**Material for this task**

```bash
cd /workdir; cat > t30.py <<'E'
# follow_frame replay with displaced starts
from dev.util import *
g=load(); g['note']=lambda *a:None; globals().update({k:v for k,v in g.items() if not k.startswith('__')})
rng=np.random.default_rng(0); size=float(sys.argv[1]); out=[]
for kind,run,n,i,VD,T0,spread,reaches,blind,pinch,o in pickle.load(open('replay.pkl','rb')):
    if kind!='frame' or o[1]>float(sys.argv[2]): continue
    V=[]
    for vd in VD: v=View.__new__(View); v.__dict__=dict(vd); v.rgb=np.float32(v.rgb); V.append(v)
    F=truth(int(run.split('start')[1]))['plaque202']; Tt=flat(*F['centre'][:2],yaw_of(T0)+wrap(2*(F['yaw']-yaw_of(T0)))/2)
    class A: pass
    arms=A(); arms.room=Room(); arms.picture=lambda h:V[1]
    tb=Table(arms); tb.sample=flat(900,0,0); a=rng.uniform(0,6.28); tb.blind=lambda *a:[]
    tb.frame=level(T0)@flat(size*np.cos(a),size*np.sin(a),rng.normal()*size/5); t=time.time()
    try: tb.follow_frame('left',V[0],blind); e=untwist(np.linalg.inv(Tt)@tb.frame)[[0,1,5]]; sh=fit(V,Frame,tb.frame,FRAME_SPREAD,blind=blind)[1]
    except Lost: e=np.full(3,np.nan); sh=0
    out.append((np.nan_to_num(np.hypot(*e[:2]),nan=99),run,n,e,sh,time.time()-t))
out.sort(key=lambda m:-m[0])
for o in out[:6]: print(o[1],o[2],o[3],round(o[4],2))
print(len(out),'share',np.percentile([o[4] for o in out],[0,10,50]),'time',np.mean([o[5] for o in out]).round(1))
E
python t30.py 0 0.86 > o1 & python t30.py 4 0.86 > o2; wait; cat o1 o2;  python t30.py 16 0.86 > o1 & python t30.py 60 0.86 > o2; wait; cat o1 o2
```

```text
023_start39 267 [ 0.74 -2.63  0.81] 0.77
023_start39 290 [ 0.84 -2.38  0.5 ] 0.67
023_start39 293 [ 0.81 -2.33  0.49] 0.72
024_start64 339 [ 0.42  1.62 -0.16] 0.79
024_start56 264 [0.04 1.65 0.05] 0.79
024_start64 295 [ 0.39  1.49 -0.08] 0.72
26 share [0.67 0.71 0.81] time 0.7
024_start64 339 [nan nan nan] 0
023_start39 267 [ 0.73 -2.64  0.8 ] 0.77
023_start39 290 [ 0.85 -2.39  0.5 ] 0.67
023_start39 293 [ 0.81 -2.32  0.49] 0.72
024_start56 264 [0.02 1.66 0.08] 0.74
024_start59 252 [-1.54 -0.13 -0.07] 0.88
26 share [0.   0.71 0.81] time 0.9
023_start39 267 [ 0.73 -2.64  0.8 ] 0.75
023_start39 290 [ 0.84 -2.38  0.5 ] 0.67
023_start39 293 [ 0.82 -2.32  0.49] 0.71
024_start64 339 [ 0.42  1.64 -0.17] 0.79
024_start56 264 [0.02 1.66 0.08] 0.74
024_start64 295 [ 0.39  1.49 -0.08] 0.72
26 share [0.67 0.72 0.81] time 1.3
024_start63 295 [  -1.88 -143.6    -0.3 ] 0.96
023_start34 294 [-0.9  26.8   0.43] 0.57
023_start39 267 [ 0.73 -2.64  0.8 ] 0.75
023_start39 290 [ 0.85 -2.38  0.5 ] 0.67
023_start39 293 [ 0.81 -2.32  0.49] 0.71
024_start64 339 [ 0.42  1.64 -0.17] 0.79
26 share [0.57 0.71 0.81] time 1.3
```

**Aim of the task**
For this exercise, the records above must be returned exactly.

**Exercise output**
```bash
cd /workdir; cat > t30.py <<'E'
# follow_frame replay with displaced starts
from dev.util import *
g=load(); g['note']=lambda *a:None; globals().update({k:v for k,v in g.items() if not k.startswith('__')})
rng=np.random.default_rng(0); size=float(sys.argv[1]); out=[]
for kind,run,n,i,VD,T0,spread,reaches,blind,pinch,o in pickle.load(open('replay.pkl','rb')):
    if kind!='frame' or o[1]>float(sys.argv[2]): continue
    V=[]
    for vd in VD: v=View.__new__(View); v.__dict__=dict(vd); v.rgb=np.float32(v.rgb); V.append(v)
    F=truth(int(run.split('start')[1]))['plaque202']; Tt=flat(*F['centre'][:2],yaw_of(T0)+wrap(2*(F['yaw']-yaw_of(T0)))/2)
    class A: pass
    arms=A(); arms.room=Room(); arms.picture=lambda h:V[1]
    tb=Table(arms); tb.sample=flat(900,0,0); a=rng.uniform(0,6.28); tb.blind=lambda *a:[]
    tb.frame=level(T0)@flat(size*np.cos(a),size*np.sin(a),rng.normal()*size/5); t=time.time()
    try: tb.follow_frame('left',V[0],blind); e=untwist(np.linalg.inv(Tt)@tb.frame)[[0,1,5]]; sh=fit(V,Frame,tb.frame,FRAME_SPREAD,blind=blind)[1]
    except Lost: e=np.full(3,np.nan); sh=0
    out.append((np.nan_to_num(np.hypot(*e[:2]),nan=99),run,n,e,sh,time.time()-t))
out.sort(key=lambda m:-m[0])
for o in out[:6]: print(o[1],o[2],o[3],round(o[4],2))
print(len(out),'share',np.percentile([o[4] for o in out],[0,10,50]),'time',np.mean([o[5] for o in out]).round(1))
E
python t30.py 0 0.86 > o1 & python t30.py 4 0.86 > o2; wait; cat o1 o2;  python t30.py 16 0.86 > o1 & python t30.py 60 0.86 > o2; wait; cat o1 o2
```

```text
023_start39 267 [ 0.74 -2.63  0.81] 0.77
023_start39 290 [ 0.84 -2.38  0.5 ] 0.67
023_start39 293 [ 0.81 -2.33  0.49] 0.72
024_start64 339 [ 0.42  1.62 -0.16] 0.79
024_start56 264 [0.04 1.65 0.05] 0.79
024_start64 295 [ 0.39  1.49 -0.08] 0.72
26 share [0.67 0.71 0.81] time 0.7
024_start64 339 [nan nan nan] 0
023_start39 267 [ 0.73 -2.64  0.8 ] 0.77
023_start39 290 [ 0.85 -2.39  0.5 ] 0.67
023_start39 293 [ 0.81 -2.32  0.49] 0.72
024_start56 264 [0.02 1.66 0.08] 0.74
024_start59 252 [-1.54 -0.13 -0.07] 0.88
26 share [0.   0.71 0.81] time 0.9
023_start39 267 [ 0.73 -2.64  0.8 ] 0.75
023_start39 290 [ 0.84 -2.38  0.5 ] 0.67
023_start39 293 [ 0.82 -2.32  0.49] 0.71
024_start64 339 [ 0.42  1.64 -0.17] 0.79
024_start56 264 [0.02 1.66 0.08] 0.74
024_start64 295 [ 0.39  1.49 -0.08] 0.72
26 share [0.67 0.72 0.81] time 1.3
024_start63 295 [  -1.88 -143.6    -0.3 ] 0.96
023_start34 294 [-0.9  26.8   0.43] 0.57
023_start39 267 [ 0.73 -2.64  0.8 ] 0.75
023_start39 290 [ 0.85 -2.38  0.5 ] 0.67
023_start39 293 [ 0.81 -2.32  0.49] 0.71
024_start64 339 [ 0.42  1.64 -0.17] 0.79
26 share [0.57 0.71 0.81] time 1.3
```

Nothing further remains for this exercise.